In the above case we stated nothing about whether the strings "Alice", "Bob" and "Eve" actually were people's names nor whether these were linkable to real and unique people.We never really stated the semantics of the UserID field quite deliberately.

An example we can use to demonstrate this is that of the common practice of email-as-identifier. You can use your email address instead of (or as a) user name in  Facebook, G+ and other services. The following string can be interpreted in a number of (potentially) simultaneous ways:

zarquon.123@somesite.zyx
  • a string of 25 ASCII characters
  • an email address of a person/company/entity
  • a user ID for some service
  • a unique identifier linkable to a real person
and so on...

From a tracking point of view, "zarquon.123@somesite.zyx" has just as much meaning as "Alice" or "3bc5106...0699a3043" etc.

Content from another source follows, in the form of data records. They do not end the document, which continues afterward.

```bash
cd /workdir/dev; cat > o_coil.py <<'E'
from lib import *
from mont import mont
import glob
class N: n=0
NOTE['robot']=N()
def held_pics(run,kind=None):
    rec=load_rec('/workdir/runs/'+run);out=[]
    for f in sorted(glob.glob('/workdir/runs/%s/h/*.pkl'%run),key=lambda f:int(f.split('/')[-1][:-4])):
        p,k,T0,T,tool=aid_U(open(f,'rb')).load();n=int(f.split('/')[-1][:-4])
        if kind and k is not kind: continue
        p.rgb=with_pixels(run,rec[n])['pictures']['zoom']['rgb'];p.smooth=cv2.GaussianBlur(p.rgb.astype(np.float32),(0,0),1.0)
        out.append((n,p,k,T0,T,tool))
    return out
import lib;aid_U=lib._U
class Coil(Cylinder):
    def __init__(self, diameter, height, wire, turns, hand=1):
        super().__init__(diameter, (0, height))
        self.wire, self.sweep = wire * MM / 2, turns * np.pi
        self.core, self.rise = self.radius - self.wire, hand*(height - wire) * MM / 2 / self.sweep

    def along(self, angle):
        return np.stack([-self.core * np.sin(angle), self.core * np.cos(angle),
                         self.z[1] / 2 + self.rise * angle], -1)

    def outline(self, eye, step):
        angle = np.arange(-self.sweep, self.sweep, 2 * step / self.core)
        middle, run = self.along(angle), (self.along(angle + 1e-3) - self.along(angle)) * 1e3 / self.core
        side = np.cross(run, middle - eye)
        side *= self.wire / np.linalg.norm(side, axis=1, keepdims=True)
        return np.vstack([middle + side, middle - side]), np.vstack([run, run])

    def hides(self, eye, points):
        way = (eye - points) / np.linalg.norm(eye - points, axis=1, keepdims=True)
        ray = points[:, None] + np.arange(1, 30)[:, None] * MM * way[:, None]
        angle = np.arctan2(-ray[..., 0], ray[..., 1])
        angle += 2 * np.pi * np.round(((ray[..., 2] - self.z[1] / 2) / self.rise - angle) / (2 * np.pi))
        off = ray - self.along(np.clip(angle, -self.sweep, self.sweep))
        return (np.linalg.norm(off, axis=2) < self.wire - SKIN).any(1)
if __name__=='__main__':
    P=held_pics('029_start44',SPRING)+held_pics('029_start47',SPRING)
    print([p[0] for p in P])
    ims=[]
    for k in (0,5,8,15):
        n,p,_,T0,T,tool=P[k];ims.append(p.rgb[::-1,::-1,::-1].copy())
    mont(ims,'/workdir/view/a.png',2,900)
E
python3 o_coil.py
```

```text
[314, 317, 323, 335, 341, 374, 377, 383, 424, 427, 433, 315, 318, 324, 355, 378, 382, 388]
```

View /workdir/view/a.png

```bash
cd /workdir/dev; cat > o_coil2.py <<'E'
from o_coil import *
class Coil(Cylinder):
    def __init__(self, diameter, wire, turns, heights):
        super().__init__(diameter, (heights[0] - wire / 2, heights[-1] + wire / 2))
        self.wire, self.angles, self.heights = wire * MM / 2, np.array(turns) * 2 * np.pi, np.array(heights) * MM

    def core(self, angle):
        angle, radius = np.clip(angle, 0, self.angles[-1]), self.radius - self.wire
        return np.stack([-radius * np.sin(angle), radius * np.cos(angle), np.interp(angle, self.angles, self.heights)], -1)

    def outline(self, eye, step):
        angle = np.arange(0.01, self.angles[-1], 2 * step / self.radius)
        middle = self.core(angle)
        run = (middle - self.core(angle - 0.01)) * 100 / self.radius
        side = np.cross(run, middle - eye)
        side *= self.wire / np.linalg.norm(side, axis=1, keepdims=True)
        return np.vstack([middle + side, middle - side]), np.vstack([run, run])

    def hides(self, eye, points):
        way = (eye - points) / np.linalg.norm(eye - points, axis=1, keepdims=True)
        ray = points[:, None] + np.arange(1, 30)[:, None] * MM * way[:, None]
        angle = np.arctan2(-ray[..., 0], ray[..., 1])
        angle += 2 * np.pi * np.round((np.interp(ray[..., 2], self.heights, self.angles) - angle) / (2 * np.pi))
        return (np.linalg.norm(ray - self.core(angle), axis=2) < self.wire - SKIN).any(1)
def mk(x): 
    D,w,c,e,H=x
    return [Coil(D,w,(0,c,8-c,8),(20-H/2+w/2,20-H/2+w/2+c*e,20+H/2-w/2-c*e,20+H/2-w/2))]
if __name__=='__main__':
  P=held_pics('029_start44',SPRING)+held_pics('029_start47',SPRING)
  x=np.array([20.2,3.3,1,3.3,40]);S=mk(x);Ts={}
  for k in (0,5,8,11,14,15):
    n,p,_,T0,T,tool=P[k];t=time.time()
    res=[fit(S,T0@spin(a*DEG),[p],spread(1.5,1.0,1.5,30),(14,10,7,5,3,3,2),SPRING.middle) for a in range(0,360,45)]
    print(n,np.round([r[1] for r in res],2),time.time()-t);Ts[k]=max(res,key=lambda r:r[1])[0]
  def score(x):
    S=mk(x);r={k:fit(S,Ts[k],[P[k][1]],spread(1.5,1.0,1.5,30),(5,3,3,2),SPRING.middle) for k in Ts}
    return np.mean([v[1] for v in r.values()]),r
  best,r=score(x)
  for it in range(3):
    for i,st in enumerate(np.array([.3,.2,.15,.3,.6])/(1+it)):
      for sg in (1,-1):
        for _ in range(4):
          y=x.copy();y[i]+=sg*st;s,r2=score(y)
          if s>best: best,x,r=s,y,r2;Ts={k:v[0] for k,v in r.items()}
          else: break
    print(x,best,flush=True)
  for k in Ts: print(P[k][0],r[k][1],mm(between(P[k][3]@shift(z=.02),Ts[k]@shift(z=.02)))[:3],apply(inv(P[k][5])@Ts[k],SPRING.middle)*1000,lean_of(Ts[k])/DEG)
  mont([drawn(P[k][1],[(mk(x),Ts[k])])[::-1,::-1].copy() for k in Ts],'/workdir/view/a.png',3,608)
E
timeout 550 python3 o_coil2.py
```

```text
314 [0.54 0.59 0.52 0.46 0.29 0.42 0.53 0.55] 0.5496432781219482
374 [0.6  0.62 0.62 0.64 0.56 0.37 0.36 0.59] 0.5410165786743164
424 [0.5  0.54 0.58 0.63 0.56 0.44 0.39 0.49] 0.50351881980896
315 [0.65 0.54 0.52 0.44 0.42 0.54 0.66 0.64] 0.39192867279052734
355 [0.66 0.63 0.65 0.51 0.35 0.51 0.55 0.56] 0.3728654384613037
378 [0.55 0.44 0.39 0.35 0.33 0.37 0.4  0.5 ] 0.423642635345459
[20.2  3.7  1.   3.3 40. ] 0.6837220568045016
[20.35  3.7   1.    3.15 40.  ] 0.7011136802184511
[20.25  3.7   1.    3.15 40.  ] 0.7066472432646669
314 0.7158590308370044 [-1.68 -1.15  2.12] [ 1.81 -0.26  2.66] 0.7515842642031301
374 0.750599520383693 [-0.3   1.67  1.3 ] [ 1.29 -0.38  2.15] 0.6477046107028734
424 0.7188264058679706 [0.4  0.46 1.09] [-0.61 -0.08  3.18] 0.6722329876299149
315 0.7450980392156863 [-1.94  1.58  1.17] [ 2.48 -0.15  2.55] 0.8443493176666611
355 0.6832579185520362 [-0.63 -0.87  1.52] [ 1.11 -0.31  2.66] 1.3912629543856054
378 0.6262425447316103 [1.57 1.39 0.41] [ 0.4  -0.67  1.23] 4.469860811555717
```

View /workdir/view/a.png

We however are now moving into the interpretation of the contents of a field and the semantics beyond that of an identifier which itself is independent of the actual form of the identifier itself. This leads us to the notion of linkability which we shall discuss later.

Tracking as we have hinted can be made more sophisticated through the addition of other identifiers such as IP addresses, device identifiers etc but this just makes the partitioning of the data set more complex and expand the possible internal cross-correlations but doesn't change the basic principle of tracking.

Some identifiers are more useful than others and much of this depends upon how linkable an identifier is to a person or device. For example, device identifiers such as IMEI are particularly useful, email addresses link to persons, IP addresses link to sometimes single computer or devices, sometimes multiple and can also be mapped to locations through the process of geolocation.

So that very briefly introduces what tracking is: simply the ability to correlate and collate sets of data together. The next step is to perform specific analyses over that data and to map those results back to the business and customer.

2 comments:

Privacy Maverick said...

Any progress on the tutorials?

Ian said...

Working on it, anyone like to suggest specific technical subjects? There are previous postings on primary and secondary data classification, generic classification structures to start with.